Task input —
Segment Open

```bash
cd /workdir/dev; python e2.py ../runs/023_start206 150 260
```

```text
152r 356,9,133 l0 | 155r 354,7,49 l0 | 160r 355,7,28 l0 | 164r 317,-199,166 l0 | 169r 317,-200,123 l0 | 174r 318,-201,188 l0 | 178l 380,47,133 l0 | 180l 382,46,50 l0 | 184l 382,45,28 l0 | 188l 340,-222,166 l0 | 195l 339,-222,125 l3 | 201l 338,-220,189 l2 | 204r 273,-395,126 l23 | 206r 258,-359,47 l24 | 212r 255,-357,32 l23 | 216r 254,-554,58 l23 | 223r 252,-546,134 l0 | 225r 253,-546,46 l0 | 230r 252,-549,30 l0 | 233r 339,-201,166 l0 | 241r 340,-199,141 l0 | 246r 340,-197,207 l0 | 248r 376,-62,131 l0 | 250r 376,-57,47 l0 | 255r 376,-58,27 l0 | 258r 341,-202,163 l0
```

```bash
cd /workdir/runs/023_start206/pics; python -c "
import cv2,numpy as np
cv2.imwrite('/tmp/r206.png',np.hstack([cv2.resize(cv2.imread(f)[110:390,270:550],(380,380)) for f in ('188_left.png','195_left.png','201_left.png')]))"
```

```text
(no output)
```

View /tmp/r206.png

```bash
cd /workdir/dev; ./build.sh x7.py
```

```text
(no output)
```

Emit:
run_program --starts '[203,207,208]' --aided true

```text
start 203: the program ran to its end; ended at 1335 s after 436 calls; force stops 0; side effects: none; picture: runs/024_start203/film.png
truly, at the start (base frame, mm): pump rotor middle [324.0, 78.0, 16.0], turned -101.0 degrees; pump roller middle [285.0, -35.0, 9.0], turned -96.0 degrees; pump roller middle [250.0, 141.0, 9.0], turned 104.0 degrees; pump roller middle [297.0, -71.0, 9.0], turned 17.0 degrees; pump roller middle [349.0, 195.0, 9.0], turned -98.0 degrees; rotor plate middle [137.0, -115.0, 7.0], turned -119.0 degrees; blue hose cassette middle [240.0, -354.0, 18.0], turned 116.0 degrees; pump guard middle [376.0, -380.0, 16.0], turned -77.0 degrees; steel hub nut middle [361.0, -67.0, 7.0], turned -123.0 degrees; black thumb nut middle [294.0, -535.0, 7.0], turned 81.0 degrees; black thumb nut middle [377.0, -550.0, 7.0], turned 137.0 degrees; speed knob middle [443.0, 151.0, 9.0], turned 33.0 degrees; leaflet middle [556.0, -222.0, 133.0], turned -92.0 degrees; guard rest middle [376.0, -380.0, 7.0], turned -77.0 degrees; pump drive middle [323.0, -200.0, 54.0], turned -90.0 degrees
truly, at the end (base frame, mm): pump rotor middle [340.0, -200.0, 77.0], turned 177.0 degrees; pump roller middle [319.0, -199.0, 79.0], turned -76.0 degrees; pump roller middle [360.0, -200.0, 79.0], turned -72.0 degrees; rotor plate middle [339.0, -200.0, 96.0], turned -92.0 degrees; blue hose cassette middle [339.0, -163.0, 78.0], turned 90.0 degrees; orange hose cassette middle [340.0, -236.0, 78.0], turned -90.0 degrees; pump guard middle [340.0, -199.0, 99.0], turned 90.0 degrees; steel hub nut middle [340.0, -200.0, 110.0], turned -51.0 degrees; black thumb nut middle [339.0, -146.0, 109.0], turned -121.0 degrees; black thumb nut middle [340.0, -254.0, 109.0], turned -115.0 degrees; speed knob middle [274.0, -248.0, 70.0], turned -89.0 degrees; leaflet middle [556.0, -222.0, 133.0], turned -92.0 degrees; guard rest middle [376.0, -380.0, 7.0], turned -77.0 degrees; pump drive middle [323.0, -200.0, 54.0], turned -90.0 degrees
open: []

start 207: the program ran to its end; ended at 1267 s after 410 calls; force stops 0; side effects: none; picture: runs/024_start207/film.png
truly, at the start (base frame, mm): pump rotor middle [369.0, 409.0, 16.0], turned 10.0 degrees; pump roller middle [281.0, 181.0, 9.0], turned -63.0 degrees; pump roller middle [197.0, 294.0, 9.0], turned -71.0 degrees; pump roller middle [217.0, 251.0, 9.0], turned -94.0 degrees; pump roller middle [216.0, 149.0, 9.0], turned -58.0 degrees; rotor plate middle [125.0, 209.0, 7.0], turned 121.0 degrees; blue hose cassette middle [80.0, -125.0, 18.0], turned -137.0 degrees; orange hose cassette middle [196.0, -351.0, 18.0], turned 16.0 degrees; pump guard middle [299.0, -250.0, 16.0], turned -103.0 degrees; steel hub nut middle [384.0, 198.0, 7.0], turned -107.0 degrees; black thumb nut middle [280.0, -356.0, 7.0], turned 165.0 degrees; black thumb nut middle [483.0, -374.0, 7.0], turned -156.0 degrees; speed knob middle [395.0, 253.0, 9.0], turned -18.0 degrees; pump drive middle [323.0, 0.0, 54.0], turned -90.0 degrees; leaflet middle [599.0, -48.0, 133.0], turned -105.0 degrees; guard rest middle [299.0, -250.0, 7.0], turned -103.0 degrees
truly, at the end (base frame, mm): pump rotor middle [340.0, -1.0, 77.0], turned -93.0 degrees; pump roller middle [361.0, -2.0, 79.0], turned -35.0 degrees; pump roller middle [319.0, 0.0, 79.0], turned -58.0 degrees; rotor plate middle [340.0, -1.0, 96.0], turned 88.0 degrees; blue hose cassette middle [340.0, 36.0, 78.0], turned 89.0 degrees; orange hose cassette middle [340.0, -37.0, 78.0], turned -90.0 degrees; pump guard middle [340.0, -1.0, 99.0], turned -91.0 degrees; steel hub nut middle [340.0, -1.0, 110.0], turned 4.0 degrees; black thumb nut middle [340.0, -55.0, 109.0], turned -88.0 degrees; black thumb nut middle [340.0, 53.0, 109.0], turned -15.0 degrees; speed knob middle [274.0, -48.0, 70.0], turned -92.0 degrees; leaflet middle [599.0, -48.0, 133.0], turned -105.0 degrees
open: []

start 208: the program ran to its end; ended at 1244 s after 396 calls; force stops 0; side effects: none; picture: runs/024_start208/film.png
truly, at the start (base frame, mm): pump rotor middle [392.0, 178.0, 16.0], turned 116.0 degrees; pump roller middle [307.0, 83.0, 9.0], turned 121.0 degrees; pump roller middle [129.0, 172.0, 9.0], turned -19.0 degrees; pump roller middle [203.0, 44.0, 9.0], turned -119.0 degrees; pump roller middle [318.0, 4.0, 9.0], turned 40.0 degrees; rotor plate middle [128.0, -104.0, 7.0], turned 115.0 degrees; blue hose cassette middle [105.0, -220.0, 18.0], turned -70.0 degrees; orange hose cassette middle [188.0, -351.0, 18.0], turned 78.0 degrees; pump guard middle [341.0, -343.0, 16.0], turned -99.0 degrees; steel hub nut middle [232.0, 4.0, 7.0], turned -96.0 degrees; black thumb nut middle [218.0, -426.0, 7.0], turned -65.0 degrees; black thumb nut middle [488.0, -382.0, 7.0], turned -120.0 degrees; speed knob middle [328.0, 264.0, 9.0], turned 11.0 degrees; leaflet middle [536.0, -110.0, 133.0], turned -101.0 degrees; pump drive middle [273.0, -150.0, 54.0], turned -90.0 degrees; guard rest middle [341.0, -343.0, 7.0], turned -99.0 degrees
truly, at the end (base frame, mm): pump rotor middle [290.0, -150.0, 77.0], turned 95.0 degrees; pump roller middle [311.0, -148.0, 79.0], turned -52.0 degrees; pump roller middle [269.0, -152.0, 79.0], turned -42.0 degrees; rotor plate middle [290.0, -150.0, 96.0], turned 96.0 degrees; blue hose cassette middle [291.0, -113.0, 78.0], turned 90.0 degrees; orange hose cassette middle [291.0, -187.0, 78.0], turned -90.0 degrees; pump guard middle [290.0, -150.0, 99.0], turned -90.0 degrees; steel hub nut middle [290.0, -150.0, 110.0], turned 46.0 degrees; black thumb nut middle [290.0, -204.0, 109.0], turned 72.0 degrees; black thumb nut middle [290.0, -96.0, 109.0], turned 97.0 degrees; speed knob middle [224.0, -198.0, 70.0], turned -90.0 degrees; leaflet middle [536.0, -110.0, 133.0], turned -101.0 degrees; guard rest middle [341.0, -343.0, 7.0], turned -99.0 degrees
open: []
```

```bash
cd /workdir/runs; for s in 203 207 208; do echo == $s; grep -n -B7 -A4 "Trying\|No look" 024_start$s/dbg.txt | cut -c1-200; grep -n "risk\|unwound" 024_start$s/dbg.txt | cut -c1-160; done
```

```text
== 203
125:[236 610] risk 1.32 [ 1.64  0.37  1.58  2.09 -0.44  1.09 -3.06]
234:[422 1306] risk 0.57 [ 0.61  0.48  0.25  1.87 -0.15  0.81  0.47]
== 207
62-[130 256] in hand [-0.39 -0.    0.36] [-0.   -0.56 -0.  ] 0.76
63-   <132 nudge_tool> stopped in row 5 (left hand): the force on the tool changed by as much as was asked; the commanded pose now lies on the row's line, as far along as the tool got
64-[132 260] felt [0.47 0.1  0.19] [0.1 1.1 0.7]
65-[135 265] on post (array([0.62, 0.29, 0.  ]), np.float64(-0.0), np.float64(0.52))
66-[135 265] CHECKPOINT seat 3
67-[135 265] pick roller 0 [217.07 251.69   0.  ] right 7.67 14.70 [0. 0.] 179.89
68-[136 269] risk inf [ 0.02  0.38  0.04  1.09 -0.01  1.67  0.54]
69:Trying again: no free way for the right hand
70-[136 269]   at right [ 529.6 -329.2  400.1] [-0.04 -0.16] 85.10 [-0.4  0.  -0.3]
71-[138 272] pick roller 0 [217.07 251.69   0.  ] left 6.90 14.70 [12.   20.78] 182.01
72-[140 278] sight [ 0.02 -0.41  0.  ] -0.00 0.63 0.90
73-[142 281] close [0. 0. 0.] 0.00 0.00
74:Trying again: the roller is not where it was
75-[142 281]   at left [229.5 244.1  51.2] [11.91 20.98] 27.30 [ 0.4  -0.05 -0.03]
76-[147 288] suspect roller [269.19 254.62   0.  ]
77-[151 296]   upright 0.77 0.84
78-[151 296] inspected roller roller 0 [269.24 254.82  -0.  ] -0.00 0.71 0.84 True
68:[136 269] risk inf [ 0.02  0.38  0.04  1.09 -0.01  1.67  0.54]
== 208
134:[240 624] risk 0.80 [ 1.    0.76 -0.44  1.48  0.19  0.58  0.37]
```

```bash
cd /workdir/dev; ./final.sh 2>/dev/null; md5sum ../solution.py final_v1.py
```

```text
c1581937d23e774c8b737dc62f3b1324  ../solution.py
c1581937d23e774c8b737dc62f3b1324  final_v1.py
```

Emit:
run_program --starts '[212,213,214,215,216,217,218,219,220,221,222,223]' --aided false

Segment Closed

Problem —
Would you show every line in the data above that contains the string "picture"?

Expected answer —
start 203: the program ran to its end; ended at 1335 s after 436 calls; force stops 0; side effects: none; picture: runs/024_start203/film.png
start 207: the program ran to its end; ended at 1267 s after 410 calls; force stops 0; side effects: none; picture: runs/024_start207/film.png
start 208: the program ran to its end; ended at 1244 s after 396 calls; force stops 0; side effects: none; picture: runs/024_start208/film.png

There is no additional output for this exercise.